In a US study, researchers actually found that dads brains change more when they parent a girl – and discovered that fathers have different brain responses when they interact with their toddler daughters than they do when they play with their toddler sons.

Interestingly, the study, which was published in the American Psychological Association’s journal Behavioral Neuroscience, found that dads with girls tend to be more present and responsive to their daughters’ needs than dads of toddler sons.

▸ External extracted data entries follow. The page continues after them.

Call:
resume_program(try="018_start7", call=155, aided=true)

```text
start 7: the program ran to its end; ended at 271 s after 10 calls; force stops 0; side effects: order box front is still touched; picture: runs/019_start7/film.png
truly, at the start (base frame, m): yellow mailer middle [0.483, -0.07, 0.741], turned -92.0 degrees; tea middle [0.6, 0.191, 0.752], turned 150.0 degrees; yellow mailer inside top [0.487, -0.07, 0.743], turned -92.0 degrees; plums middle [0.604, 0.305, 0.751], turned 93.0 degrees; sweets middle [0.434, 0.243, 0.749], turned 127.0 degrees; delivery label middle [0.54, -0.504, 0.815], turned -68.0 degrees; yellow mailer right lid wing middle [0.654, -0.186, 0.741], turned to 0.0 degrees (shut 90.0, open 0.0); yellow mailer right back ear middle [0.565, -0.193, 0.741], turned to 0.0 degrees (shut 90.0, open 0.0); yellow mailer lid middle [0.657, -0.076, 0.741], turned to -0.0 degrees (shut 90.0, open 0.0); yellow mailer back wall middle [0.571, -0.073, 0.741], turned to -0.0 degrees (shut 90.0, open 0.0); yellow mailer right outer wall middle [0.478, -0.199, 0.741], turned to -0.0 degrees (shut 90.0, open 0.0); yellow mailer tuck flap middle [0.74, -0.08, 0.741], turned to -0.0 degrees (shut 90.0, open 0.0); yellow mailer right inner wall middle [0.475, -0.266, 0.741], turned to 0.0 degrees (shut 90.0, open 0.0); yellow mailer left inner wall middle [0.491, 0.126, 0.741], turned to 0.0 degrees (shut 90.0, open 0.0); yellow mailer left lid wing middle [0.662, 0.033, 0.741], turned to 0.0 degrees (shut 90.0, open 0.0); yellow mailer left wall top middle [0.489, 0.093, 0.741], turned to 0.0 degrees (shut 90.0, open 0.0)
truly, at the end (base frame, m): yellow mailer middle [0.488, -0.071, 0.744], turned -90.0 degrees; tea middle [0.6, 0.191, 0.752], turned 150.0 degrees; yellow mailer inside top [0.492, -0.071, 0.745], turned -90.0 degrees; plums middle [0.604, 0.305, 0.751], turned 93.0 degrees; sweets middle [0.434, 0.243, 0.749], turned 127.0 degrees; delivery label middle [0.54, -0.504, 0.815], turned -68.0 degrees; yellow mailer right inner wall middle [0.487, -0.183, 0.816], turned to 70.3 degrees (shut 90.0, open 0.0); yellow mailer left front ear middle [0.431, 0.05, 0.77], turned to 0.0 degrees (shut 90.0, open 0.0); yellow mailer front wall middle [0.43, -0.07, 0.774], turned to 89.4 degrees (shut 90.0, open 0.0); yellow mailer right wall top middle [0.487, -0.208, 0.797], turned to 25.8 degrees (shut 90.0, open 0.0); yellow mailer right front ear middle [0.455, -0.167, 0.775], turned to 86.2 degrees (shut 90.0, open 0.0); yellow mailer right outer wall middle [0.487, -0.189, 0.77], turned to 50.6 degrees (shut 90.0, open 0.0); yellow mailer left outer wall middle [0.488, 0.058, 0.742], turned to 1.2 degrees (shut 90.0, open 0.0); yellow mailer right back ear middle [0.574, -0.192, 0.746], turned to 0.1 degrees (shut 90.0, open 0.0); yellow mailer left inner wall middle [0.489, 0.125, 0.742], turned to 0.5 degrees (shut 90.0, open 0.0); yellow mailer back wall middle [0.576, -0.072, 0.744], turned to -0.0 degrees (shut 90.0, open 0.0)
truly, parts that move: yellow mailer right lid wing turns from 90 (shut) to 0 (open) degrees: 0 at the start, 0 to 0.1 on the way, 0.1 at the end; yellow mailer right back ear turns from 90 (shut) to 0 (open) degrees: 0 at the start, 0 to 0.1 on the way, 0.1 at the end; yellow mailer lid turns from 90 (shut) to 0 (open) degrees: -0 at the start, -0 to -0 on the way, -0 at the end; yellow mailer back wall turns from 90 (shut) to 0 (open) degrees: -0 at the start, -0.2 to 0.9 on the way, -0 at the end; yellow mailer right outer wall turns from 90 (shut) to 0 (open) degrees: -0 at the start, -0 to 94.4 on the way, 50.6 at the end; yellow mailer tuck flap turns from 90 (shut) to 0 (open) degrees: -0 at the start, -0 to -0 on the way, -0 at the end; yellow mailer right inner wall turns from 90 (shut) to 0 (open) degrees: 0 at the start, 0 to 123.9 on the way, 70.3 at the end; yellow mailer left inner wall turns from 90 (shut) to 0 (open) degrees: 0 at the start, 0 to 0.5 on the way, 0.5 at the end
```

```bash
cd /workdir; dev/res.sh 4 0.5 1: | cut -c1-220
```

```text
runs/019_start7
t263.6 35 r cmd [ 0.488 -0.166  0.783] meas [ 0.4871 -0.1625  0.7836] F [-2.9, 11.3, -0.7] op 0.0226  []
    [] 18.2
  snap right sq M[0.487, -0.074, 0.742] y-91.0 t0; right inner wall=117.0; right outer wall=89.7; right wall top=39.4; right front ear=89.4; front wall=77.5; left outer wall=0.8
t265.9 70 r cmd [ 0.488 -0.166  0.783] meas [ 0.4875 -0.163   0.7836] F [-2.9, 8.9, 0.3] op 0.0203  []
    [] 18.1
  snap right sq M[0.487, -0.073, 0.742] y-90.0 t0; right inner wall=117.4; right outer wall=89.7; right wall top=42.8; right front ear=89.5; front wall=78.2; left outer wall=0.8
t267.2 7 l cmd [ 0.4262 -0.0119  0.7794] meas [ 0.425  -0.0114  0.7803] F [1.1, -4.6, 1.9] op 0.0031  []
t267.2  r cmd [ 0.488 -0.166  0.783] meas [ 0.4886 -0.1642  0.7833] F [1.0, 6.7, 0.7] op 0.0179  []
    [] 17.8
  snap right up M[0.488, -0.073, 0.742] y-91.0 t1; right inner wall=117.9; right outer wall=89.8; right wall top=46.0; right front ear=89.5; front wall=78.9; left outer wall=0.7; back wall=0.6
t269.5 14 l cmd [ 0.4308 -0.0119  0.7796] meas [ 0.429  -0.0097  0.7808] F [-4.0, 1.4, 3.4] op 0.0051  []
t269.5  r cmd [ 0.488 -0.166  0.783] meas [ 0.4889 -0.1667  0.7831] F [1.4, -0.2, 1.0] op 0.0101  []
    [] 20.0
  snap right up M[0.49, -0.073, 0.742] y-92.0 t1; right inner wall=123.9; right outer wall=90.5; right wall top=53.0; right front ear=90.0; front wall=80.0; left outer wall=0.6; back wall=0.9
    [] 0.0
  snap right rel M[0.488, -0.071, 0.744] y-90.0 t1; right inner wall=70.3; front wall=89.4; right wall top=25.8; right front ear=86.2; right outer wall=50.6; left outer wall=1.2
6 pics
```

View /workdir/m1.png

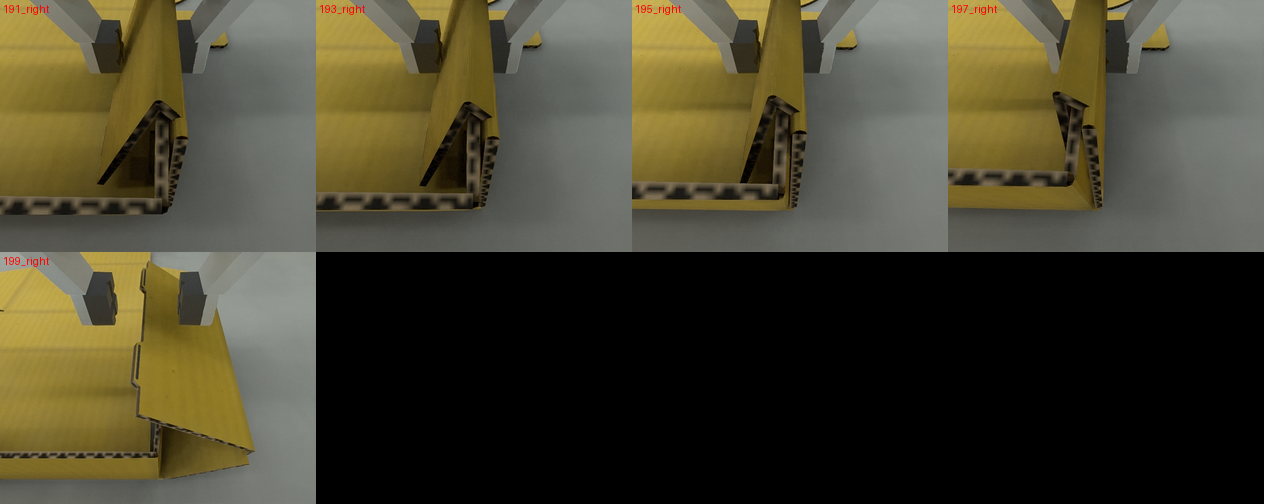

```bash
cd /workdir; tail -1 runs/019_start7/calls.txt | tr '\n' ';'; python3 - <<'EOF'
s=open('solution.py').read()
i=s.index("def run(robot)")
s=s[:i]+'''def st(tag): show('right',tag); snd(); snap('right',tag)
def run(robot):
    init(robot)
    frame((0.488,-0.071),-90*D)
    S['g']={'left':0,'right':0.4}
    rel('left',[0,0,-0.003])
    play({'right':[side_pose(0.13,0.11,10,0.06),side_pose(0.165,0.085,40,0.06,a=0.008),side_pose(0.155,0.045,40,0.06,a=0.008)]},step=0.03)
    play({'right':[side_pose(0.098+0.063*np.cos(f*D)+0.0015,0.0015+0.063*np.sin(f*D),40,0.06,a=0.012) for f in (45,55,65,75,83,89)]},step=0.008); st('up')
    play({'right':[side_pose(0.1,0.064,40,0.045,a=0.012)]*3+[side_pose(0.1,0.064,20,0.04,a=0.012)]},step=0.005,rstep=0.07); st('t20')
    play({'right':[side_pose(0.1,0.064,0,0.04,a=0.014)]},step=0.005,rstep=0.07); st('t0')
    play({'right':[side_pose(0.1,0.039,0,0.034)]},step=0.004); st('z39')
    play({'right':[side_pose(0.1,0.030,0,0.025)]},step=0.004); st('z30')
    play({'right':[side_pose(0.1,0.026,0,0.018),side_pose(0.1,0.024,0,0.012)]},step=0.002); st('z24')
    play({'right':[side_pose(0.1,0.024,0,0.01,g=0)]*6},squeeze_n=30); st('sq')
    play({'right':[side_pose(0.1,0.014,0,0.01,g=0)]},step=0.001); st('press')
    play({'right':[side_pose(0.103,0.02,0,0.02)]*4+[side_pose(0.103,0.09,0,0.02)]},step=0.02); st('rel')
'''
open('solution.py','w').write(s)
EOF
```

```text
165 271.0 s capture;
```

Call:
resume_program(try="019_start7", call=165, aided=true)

As well as this, men with daughters also sang more often to their girls, talked more openly about their emotions and used more analytical words such as “all,” “below” and “much.”

In comparison, dads who have young boys are more inclined to take part in rough-and-tumble play and use words that are more sports- or achievement-related, such as “proud,” “win” and “top.”

Jennifer Mascaro, one of the lead researchers from Emory University and the University of Arizona, says her team speculated that the differences in interactions may be because dads accept girls’ feelings more easily than boys. “If the child cries out or asks for dad, fathers of daughters responded to that more than did fathers of sons,” Mascaro reveals.

As well as this, the changes to fathers’ brains are actually so vast, they are detectable in MRI scans, as Mascaro and her team found when they used these to measure the participating fathers’ brains.

And according to the results – fascinatingly – dads of girls showed a more robust response to their daughters’ happy facial expressions in the area of the brain that controls visual processing, reward, emotion regulation and face processing than dads with sons.

And this, according to the researchers, can to an extent explain why girls learn to be more empathetic than boys – as they have parents – dads – who are more attentive to their needs and open with their emotions.

Mascaro thinks there is a lesson in all of this for dads of boys – who, even without being aware of it, could be less attentive to the emotional needs of their sons.

“The fact that fathers may actually be less attentive to the emotional needs of boys, perhaps despite their best intentions, is important to recognise,” she says. “We should be aware of how unconscious notions of gender can play into the way we treat even very young children.”